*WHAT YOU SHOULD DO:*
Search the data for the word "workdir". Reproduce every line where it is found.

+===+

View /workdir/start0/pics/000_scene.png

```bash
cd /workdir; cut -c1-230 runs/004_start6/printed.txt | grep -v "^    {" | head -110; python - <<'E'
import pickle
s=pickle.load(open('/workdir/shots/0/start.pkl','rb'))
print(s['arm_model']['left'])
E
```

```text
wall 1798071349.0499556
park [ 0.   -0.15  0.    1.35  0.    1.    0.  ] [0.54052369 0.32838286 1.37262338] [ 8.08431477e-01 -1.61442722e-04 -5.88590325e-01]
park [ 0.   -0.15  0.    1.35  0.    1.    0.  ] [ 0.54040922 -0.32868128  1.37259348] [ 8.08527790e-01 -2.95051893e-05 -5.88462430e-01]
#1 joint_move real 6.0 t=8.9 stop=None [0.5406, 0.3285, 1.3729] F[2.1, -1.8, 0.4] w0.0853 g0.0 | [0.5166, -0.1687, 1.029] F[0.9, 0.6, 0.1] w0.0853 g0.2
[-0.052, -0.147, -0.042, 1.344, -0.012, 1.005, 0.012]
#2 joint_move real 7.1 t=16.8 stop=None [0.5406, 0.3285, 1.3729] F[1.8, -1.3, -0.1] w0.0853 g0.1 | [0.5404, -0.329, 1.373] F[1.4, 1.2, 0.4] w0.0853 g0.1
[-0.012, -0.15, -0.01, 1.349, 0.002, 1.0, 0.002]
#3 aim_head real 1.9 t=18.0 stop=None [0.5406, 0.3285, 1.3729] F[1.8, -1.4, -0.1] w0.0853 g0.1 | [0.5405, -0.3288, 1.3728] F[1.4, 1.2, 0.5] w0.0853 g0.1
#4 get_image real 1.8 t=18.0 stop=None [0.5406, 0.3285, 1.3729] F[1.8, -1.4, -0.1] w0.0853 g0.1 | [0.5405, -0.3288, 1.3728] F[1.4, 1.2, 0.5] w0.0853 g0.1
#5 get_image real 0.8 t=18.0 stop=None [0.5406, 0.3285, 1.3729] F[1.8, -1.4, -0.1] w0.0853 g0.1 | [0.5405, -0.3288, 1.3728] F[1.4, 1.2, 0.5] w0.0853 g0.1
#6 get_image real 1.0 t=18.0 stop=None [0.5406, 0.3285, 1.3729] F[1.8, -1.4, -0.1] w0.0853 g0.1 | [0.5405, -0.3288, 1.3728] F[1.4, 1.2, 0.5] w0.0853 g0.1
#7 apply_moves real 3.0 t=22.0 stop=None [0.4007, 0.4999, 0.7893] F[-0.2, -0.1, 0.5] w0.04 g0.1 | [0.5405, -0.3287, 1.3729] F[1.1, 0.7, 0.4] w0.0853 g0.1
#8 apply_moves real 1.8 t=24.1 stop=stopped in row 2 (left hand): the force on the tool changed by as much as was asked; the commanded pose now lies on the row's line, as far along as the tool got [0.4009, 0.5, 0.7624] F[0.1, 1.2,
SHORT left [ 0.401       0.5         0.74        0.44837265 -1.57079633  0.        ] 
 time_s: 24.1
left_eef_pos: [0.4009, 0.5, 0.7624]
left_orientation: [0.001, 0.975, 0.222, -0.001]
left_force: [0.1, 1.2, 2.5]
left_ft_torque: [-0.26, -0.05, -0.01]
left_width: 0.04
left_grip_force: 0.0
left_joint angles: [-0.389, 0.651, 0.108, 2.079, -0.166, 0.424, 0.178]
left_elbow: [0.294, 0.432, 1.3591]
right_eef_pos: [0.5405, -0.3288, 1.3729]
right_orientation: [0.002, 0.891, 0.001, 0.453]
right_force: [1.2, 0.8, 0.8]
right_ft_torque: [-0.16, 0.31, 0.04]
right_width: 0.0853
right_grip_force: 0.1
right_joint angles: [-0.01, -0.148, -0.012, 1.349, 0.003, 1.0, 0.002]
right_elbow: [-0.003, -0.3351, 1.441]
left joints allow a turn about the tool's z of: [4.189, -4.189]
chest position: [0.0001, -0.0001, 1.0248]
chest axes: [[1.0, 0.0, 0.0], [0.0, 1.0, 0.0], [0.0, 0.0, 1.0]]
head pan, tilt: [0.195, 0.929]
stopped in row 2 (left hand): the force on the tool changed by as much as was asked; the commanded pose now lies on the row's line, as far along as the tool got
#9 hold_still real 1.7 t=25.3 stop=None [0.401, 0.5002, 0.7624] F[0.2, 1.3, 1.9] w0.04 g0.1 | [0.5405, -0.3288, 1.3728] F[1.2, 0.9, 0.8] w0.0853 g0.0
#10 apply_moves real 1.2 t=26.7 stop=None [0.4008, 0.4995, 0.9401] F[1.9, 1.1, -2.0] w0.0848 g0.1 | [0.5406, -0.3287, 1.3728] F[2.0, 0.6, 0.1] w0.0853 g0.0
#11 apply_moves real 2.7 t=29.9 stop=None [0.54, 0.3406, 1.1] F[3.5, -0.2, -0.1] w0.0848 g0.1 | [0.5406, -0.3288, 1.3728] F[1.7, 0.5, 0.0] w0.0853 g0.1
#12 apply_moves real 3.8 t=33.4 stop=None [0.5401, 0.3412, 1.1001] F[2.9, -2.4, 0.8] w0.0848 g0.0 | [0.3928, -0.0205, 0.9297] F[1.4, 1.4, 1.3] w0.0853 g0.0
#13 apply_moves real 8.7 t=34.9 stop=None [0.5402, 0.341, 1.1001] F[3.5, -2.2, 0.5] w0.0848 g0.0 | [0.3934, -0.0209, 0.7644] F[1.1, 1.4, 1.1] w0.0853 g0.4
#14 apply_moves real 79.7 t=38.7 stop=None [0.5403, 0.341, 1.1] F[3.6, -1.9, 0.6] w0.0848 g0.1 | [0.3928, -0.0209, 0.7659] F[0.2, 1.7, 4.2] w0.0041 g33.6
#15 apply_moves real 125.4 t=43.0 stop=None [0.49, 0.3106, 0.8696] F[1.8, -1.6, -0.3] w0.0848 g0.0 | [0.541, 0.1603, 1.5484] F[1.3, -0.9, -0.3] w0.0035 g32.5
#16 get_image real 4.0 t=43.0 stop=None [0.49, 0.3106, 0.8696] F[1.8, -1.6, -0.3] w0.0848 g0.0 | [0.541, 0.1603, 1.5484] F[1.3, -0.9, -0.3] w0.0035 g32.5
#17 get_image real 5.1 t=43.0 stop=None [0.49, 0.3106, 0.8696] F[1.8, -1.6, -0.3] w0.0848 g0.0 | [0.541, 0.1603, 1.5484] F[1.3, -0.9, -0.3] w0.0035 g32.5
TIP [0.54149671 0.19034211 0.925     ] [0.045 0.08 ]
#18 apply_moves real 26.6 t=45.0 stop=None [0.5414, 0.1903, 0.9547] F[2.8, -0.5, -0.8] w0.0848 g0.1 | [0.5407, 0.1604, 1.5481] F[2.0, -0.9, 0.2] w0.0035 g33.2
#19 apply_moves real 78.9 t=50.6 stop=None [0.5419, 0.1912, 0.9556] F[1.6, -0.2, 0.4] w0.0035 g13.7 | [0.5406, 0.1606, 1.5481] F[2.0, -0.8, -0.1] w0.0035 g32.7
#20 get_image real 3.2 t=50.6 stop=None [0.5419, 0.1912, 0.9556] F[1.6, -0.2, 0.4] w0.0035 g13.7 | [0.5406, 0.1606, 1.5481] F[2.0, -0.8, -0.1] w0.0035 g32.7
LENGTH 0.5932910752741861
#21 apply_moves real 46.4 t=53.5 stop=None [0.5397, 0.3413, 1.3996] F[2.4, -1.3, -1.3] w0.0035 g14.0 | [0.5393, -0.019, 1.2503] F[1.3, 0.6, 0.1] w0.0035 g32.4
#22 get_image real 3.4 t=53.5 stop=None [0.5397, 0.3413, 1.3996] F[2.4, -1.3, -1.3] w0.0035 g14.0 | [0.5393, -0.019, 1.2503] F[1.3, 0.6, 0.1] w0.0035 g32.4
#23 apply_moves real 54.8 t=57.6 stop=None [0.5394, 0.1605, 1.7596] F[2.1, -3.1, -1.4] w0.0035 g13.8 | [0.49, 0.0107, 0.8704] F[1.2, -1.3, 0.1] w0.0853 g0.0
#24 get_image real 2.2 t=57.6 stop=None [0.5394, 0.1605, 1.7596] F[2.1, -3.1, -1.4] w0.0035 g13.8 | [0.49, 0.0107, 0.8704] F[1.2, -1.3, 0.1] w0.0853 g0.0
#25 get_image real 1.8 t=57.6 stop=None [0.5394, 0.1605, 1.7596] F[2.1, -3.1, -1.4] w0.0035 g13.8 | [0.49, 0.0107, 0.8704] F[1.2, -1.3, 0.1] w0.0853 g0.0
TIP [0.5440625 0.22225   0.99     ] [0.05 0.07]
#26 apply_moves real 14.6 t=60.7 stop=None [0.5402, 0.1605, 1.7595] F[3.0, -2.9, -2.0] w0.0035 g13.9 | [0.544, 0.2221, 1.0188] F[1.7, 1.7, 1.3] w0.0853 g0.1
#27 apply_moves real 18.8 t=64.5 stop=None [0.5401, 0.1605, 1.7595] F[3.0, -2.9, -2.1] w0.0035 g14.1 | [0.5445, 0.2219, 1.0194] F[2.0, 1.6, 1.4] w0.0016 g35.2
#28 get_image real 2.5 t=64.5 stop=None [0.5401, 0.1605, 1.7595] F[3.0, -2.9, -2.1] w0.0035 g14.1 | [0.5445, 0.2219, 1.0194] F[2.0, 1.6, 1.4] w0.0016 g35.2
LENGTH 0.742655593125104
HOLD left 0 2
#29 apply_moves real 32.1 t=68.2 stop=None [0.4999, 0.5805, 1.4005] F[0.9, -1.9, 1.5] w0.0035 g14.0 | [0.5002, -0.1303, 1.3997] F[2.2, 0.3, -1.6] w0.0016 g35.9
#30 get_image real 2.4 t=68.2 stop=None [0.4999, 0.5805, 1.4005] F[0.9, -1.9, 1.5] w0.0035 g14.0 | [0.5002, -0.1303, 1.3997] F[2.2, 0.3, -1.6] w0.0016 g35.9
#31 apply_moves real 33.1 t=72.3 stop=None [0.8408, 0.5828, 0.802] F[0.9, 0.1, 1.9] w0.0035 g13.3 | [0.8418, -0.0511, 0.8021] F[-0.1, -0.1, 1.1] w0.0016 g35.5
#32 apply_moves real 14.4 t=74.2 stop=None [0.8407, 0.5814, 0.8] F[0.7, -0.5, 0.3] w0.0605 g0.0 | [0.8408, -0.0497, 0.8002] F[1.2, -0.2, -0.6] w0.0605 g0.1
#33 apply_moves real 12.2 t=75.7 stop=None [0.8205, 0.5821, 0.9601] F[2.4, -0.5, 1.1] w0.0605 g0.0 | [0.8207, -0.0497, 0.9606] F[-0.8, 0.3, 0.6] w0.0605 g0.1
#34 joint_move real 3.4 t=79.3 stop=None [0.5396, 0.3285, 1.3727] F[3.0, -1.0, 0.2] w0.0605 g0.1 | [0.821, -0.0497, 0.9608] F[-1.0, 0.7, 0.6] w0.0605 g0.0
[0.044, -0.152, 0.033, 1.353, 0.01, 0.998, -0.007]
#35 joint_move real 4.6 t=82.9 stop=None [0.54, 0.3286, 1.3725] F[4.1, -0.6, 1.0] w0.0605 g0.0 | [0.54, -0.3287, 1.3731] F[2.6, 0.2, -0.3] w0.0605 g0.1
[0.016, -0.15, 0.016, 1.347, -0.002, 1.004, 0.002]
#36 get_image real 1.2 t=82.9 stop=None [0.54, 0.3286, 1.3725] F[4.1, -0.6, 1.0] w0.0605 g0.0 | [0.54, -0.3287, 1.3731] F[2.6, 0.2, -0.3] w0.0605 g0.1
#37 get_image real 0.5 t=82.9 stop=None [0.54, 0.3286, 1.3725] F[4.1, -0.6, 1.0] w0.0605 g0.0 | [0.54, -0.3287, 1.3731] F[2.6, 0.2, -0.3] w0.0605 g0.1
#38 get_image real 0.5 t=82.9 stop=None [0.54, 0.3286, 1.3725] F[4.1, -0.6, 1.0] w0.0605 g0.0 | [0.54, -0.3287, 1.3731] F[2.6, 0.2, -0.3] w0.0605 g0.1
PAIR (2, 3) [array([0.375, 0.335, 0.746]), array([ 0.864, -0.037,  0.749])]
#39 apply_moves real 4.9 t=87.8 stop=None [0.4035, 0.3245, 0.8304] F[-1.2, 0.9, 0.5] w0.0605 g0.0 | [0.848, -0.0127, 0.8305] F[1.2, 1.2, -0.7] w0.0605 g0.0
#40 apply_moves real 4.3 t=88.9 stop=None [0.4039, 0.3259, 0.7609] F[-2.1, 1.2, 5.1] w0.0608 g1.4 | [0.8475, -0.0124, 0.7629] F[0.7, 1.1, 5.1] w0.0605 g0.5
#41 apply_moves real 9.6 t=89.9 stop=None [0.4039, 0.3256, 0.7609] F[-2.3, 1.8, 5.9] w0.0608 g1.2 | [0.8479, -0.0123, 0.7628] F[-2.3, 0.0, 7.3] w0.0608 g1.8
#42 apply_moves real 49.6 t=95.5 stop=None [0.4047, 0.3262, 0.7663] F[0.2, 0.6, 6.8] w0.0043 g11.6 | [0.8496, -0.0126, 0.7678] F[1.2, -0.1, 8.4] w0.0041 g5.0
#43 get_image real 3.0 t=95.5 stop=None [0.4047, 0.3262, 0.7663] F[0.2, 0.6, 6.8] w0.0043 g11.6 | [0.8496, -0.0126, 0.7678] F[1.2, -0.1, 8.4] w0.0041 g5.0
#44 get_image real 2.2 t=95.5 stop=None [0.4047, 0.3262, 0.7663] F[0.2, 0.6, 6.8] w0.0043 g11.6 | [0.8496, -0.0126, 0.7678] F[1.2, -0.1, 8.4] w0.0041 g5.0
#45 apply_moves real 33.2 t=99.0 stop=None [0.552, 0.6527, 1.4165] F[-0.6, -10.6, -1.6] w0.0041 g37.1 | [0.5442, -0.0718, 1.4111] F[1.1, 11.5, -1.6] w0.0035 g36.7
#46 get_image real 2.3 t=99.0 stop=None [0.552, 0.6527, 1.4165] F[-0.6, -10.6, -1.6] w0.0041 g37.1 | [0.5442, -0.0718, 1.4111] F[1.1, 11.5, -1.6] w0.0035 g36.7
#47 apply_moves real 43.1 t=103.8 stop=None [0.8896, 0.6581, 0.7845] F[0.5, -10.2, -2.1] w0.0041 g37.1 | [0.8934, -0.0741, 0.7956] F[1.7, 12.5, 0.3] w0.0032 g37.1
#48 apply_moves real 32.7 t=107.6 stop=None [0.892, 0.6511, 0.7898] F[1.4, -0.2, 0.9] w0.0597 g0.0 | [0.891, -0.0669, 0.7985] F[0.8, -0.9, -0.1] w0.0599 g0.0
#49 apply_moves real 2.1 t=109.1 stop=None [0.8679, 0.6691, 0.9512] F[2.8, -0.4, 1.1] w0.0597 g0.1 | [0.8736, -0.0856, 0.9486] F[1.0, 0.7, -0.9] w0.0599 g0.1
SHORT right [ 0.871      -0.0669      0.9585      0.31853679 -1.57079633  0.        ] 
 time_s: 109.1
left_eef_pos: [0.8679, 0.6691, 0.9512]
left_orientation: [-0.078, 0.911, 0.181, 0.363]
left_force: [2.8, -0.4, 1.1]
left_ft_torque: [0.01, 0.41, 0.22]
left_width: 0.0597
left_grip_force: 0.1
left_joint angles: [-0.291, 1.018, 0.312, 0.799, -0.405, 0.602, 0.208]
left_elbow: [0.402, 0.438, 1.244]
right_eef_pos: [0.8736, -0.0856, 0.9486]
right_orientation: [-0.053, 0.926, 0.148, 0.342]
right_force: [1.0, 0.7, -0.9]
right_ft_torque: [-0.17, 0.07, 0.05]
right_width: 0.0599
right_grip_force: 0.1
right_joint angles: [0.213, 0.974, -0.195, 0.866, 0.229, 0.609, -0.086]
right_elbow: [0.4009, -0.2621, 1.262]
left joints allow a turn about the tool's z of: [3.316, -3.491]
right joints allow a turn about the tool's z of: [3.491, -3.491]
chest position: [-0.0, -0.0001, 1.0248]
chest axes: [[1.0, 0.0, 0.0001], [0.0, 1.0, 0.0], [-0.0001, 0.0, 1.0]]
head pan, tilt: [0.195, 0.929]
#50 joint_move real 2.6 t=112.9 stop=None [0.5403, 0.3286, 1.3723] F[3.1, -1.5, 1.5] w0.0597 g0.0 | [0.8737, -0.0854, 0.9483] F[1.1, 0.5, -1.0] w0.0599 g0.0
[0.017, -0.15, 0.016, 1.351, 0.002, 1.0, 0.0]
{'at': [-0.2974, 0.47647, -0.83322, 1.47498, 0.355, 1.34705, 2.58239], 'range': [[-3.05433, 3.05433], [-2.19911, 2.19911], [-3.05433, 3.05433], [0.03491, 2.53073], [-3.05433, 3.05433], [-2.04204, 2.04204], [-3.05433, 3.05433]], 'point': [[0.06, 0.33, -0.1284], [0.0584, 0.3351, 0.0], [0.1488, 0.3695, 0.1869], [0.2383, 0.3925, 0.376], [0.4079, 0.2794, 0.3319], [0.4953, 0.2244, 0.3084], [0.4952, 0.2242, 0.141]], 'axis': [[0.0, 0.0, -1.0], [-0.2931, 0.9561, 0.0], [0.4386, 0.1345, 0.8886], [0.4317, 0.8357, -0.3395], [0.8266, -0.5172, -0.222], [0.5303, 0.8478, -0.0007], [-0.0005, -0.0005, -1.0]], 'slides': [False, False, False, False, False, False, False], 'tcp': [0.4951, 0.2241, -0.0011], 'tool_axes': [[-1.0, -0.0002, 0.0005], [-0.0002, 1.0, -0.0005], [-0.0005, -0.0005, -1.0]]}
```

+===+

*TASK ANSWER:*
View /workdir/start0/pics/000_scene.png
cd /workdir; cut -c1-230 runs/004_start6/printed.txt | grep -v "^    {" | head -110; python - <<'E'
s=pickle.load(open('/workdir/shots/0/start.pkl','rb'))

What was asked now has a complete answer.